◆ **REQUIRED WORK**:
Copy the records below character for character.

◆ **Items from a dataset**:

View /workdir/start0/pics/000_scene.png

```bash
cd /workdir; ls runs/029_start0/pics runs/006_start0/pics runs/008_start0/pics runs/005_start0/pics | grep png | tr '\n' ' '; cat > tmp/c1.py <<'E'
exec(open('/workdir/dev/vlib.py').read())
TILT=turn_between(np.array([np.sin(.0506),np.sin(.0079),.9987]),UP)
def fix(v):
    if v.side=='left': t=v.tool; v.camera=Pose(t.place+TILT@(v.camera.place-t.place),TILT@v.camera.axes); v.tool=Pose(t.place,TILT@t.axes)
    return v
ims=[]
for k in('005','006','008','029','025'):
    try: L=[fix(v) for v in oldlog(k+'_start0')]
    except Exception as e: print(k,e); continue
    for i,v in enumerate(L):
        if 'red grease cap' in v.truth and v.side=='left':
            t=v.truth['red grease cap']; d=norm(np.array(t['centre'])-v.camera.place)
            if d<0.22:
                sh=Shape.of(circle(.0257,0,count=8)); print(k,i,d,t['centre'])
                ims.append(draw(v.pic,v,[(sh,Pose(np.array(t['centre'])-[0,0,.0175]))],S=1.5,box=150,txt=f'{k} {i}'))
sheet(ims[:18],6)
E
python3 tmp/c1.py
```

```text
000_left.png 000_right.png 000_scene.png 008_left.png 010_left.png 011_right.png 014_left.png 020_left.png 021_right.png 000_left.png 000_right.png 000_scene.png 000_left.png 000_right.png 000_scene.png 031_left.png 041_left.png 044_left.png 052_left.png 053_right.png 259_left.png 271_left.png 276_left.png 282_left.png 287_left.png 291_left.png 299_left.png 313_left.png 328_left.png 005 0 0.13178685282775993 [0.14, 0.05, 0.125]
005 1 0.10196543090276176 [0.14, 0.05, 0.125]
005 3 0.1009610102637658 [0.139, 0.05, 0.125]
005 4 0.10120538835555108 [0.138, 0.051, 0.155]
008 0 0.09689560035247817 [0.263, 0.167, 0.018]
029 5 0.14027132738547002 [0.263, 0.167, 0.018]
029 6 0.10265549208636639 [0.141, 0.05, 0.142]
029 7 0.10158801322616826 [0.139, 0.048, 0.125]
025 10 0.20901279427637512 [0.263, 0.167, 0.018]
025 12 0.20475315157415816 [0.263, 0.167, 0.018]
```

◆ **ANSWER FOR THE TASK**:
View /workdir/start0/pics/000_scene.png

```bash
cd /workdir; ls runs/029_start0/pics runs/006_start0/pics runs/008_start0/pics runs/005_start0/pics | grep png | tr '\n' ' '; cat > tmp/c1.py <<'E'
exec(open('/workdir/dev/vlib.py').read())
TILT=turn_between(np.array([np.sin(.0506),np.sin(.0079),.9987]),UP)
def fix(v):
    if v.side=='left': t=v.tool; v.camera=Pose(t.place+TILT@(v.camera.place-t.place),TILT@v.camera.axes); v.tool=Pose(t.place,TILT@t.axes)
    return v
ims=[]
for k in('005','006','008','029','025'):
    try: L=[fix(v) for v in oldlog(k+'_start0')]
    except Exception as e: print(k,e); continue
    for i,v in enumerate(L):
        if 'red grease cap' in v.truth and v.side=='left':
            t=v.truth['red grease cap']; d=norm(np.array(t['centre'])-v.camera.place)
            if d<0.22:
                sh=Shape.of(circle(.0257,0,count=8)); print(k,i,d,t['centre'])
                ims.append(draw(v.pic,v,[(sh,Pose(np.array(t['centre'])-[0,0,.0175]))],S=1.5,box=150,txt=f'{k} {i}'))
sheet(ims[:18],6)
E
python3 tmp/c1.py
```

```text
000_left.png 000_right.png 000_scene.png 008_left.png 010_left.png 011_right.png 014_left.png 020_left.png 021_right.png 000_left.png 000_right.png 000_scene.png 000_left.png 000_right.png 000_scene.png 031_left.png 041_left.png 044_left.png 052_left.png 053_right.png 259_left.png 271_left.png 276_left.png 282_left.png 287_left.png 291_left.png 299_left.png 313_left.png 328_left.png 005 0 0.13178685282775993 [0.14, 0.05, 0.125]
005 1 0.10196543090276176 [0.14, 0.05, 0.125]
005 3 0.1009610102637658 [0.139, 0.05, 0.125]
005 4 0.10120538835555108 [0.138, 0.051, 0.155]
008 0 0.09689560035247817 [0.263, 0.167, 0.018]
029 5 0.14027132738547002 [0.263, 0.167, 0.018]
029 6 0.10265549208636639 [0.141, 0.05, 0.142]
029 7 0.10158801322616826 [0.139, 0.048, 0.125]
025 10 0.20901279427637512 [0.263, 0.167, 0.018]
025 12 0.20475315157415816 [0.263, 0.167, 0.018]
```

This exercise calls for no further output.